We gather data from user interactions on the platform, including heatmaps to gauge where they spent most of their time, their origins, browsing patterns, and overall behaviour.
By integrating this behavior with data on search keywords and search engine rankings, we can discern whether the users who land on your site exist for a relevant reason. We examine the path they take to better comprehend how they navigate through the site and identify any issues experienced throughout their journey.
All this information feeds into a comprehensive 360-degree process that evaluates the SEO strategy, page content, and even the site layout and navigation. Aiming not only to attract users but to attract the right users and ensure they have the best possible experience.
We integrate several data sources and tools via our own API, which interrogates these resources.
Using a data-driven approach, employing AI and machine learning models, we generate our own reports and gain insights into search and site performance. These insights then inform the other disciplines.
Site development doesn’t end at launch. Instead, we view it as the start of an ongoing journey that benefits both the client and customer by creating the right connections.
The data we collect and process is delivered as visual reports or a live dashboard displaying real-time activities, and we proactively pinpoint actionable events.
To determine the efficacy of a page or content piece, we could implement strategies like A/B testing. This involves presenting one version to half the users, and another version to the remaining users. We then monitor their behavior to determine which version is better suited to them.

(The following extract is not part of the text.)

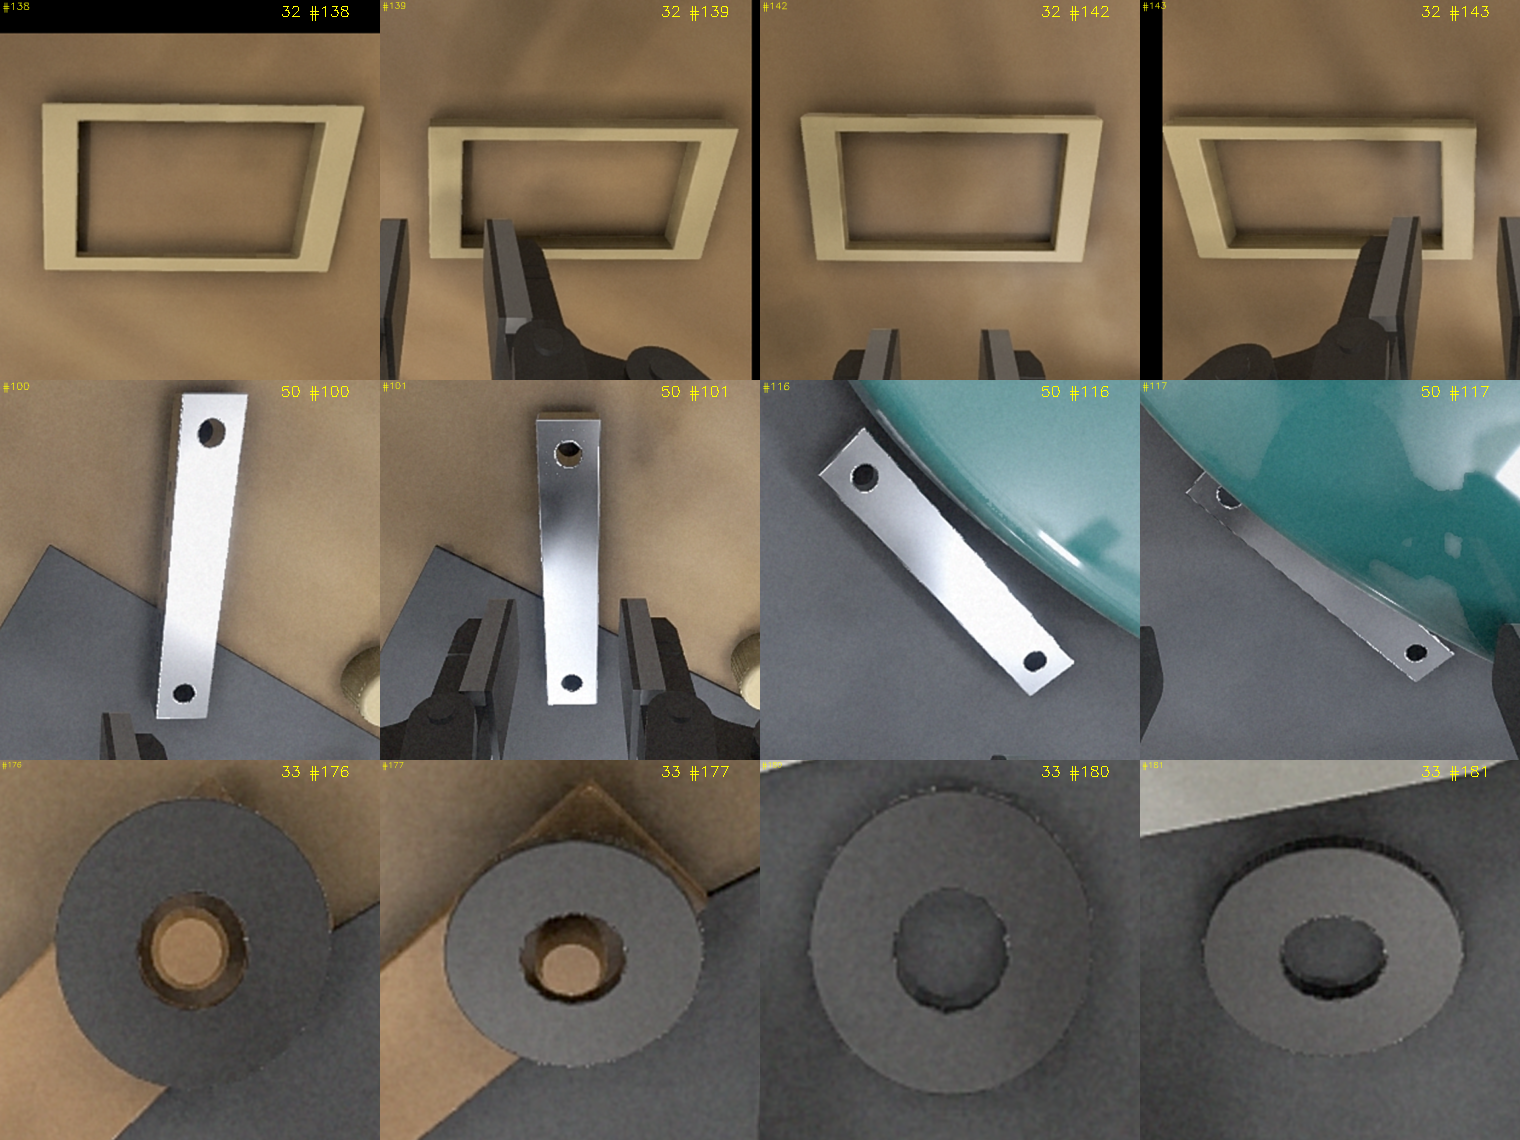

Our approach to analyzing site traffic and user behavior is unique. We utilize data science and programmatic methods of mathematical statistics to view the situation from different perspectives. We'll check if values fall outside a permissible range (the confidence interval) and determine whether this change is critical.
When conducting A/B tests, it's essential to consider concepts like statistical power, sample size, confidence interval, and statistical significance. Statistical power is measured in percentage and determines how likely the test will show a difference between two given options. Another aspect to consider is statistical significance. It assesses the likelihood that a test result didn't happen by chance. The ideal level of significance (or, confidence) in A/B testing is 95%. Meaning, the probability of error (the P-value) lies within the remaining 5%. The statistical significance of a test depends on the confidence intervals and the area of their intersection. Confidence intervals are the range of values within which a population parameter will fall, given a certain confidence level, and a larger sample size indicates how stable the test results are.
We handle the technical aspects of processing and mapping data, providing you with a user-friendly report that's easy for marketing departments or web managers to understand and digest.